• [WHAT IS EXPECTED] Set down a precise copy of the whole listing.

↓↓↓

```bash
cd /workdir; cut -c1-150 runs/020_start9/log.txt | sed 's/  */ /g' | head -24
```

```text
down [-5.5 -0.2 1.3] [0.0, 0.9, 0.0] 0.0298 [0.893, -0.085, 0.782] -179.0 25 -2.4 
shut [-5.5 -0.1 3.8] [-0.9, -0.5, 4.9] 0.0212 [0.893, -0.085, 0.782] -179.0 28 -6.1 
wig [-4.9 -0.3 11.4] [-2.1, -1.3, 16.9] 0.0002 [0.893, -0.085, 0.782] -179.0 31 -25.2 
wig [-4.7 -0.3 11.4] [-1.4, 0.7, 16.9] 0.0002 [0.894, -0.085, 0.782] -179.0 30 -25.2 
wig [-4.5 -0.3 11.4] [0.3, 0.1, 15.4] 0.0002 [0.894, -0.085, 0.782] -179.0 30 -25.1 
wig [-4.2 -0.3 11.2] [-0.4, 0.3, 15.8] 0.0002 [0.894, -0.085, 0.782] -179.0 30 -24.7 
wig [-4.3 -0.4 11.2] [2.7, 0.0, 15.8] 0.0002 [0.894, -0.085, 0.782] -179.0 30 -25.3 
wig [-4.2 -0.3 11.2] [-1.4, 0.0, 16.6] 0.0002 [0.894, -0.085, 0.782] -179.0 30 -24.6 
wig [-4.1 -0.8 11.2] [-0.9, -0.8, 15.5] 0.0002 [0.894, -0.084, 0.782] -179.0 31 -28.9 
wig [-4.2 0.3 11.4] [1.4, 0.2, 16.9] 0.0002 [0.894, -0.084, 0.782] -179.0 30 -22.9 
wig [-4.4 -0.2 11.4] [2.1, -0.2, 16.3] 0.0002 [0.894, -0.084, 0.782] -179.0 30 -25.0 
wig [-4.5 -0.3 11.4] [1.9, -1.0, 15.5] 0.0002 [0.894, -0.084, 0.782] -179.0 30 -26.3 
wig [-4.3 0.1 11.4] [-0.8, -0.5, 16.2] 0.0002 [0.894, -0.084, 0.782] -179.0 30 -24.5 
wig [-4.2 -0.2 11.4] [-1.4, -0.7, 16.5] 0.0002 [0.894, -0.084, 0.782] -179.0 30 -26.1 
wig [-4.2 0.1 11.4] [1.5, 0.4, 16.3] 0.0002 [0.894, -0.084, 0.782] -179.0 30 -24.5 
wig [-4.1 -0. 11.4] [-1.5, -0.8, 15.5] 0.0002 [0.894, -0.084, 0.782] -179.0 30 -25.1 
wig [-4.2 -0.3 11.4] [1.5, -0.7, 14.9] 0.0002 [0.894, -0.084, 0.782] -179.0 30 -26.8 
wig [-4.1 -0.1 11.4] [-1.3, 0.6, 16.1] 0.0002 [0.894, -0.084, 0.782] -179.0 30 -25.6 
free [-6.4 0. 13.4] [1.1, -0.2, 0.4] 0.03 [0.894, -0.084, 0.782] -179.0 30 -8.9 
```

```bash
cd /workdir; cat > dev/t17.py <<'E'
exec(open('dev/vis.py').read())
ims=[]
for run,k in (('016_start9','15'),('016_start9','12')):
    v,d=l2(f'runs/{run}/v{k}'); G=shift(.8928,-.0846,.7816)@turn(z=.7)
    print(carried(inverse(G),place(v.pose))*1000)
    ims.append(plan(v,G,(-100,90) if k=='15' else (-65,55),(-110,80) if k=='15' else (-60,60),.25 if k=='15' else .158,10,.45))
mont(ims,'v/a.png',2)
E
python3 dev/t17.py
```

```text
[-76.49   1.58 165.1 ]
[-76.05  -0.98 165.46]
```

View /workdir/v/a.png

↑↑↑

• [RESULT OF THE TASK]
```bash
cd /workdir; cut -c1-150 runs/020_start9/log.txt | sed 's/  */ /g' | head -24
```

```text
down [-5.5 -0.2 1.3] [0.0, 0.9, 0.0] 0.0298 [0.893, -0.085, 0.782] -179.0 25 -2.4 
shut [-5.5 -0.1 3.8] [-0.9, -0.5, 4.9] 0.0212 [0.893, -0.085, 0.782] -179.0 28 -6.1 
wig [-4.9 -0.3 11.4] [-2.1, -1.3, 16.9] 0.0002 [0.893, -0.085, 0.782] -179.0 31 -25.2 
wig [-4.7 -0.3 11.4] [-1.4, 0.7, 16.9] 0.0002 [0.894, -0.085, 0.782] -179.0 30 -25.2 
wig [-4.5 -0.3 11.4] [0.3, 0.1, 15.4] 0.0002 [0.894, -0.085, 0.782] -179.0 30 -25.1 
wig [-4.2 -0.3 11.2] [-0.4, 0.3, 15.8] 0.0002 [0.894, -0.085, 0.782] -179.0 30 -24.7 
wig [-4.3 -0.4 11.2] [2.7, 0.0, 15.8] 0.0002 [0.894, -0.085, 0.782] -179.0 30 -25.3 
wig [-4.2 -0.3 11.2] [-1.4, 0.0, 16.6] 0.0002 [0.894, -0.085, 0.782] -179.0 30 -24.6 
wig [-4.1 -0.8 11.2] [-0.9, -0.8, 15.5] 0.0002 [0.894, -0.084, 0.782] -179.0 31 -28.9 
wig [-4.2 0.3 11.4] [1.4, 0.2, 16.9] 0.0002 [0.894, -0.084, 0.782] -179.0 30 -22.9 
wig [-4.4 -0.2 11.4] [2.1, -0.2, 16.3] 0.0002 [0.894, -0.084, 0.782] -179.0 30 -25.0 
wig [-4.5 -0.3 11.4] [1.9, -1.0, 15.5] 0.0002 [0.894, -0.084, 0.782] -179.0 30 -26.3 
wig [-4.3 0.1 11.4] [-0.8, -0.5, 16.2] 0.0002 [0.894, -0.084, 0.782] -179.0 30 -24.5 
wig [-4.2 -0.2 11.4] [-1.4, -0.7, 16.5] 0.0002 [0.894, -0.084, 0.782] -179.0 30 -26.1 
wig [-4.2 0.1 11.4] [1.5, 0.4, 16.3] 0.0002 [0.894, -0.084, 0.782] -179.0 30 -24.5 
wig [-4.1 -0. 11.4] [-1.5, -0.8, 15.5] 0.0002 [0.894, -0.084, 0.782] -179.0 30 -25.1 
wig [-4.2 -0.3 11.4] [1.5, -0.7, 14.9] 0.0002 [0.894, -0.084, 0.782] -179.0 30 -26.8 
wig [-4.1 -0.1 11.4] [-1.3, 0.6, 16.1] 0.0002 [0.894, -0.084, 0.782] -179.0 30 -25.6 
free [-6.4 0. 13.4] [1.1, -0.2, 0.4] 0.03 [0.894, -0.084, 0.782] -179.0 30 -8.9 
```

```bash
cd /workdir; cat > dev/t17.py <<'E'
exec(open('dev/vis.py').read())
ims=[]
for run,k in (('016_start9','15'),('016_start9','12')):
    v,d=l2(f'runs/{run}/v{k}'); G=shift(.8928,-.0846,.7816)@turn(z=.7)
    print(carried(inverse(G),place(v.pose))*1000)
    ims.append(plan(v,G,(-100,90) if k=='15' else (-65,55),(-110,80) if k=='15' else (-60,60),.25 if k=='15' else .158,10,.45))
mont(ims,'v/a.png',2)
E
python3 dev/t17.py
```

```text
[-76.49   1.58 165.1 ]
[-76.05  -0.98 165.46]
```

View /workdir/v/a.png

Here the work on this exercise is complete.